C’est une histoire d’amour pour les vieilles machines qui agite en ce moment la communauté open source. Le 23 juin, le développeur Boisy Gene Pitre, figure connue du petit monde qui entretient encore le processeur Motorola 6809, a proposé d’ajouter à LLVM un outil capable de compiler du BASIC09.
Derrière ce nom barbare se cache un dialecte du langage BASIC, conçu par l’éditeur Microware pour Motorola et lancé en février 1980. Soit quarante-six ans au compteur.
LLVM, de son côté, est une infrastructure logicielle bien plus moderne et aujourd’hui omniprésente. C’est elle qui fait tourner, en coulisses, des langages aussi répandus que Rust, Swift ou le compilateur Clang. En clair, une sorte de moteur universel qui traduit le code écrit par les développeurs en instructions comprises par n’importe quel processeur.
L’outil de Pitre, baptisé basic09c, sert de porte d’entrée.
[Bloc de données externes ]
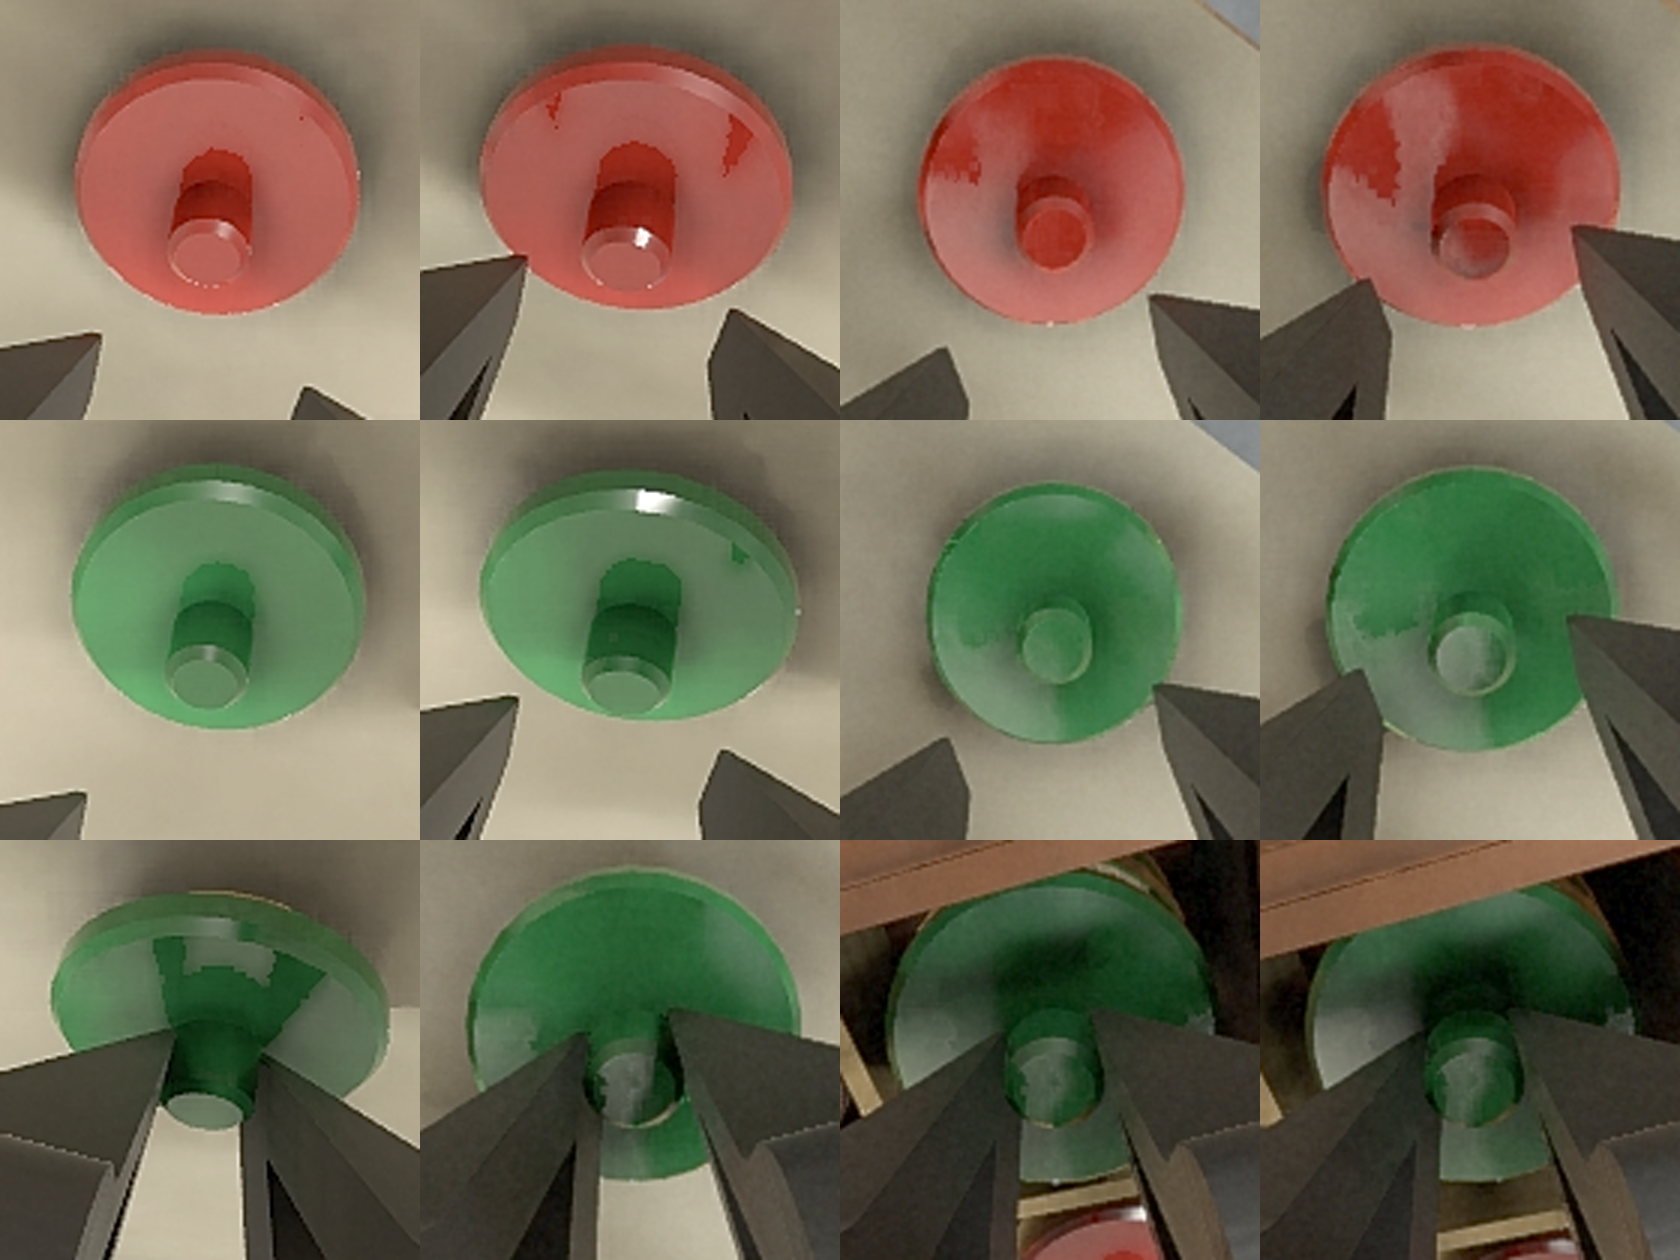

Il lit le vieux code BASIC09, le décortique, le vérifie, puis le convertit dans le format pivot de LLVM, à charge pour ce dernier de produire un programme fonctionnel sur des dizaines de machines différentes. L’idée du développeur est double : sauver des programmes écrits il y a quarante ans et coincés sur de vieux supports, et leur permettre un jour de tourner ailleurs que sur les antiques ordinateurs pour lesquels ils avaient été pensés.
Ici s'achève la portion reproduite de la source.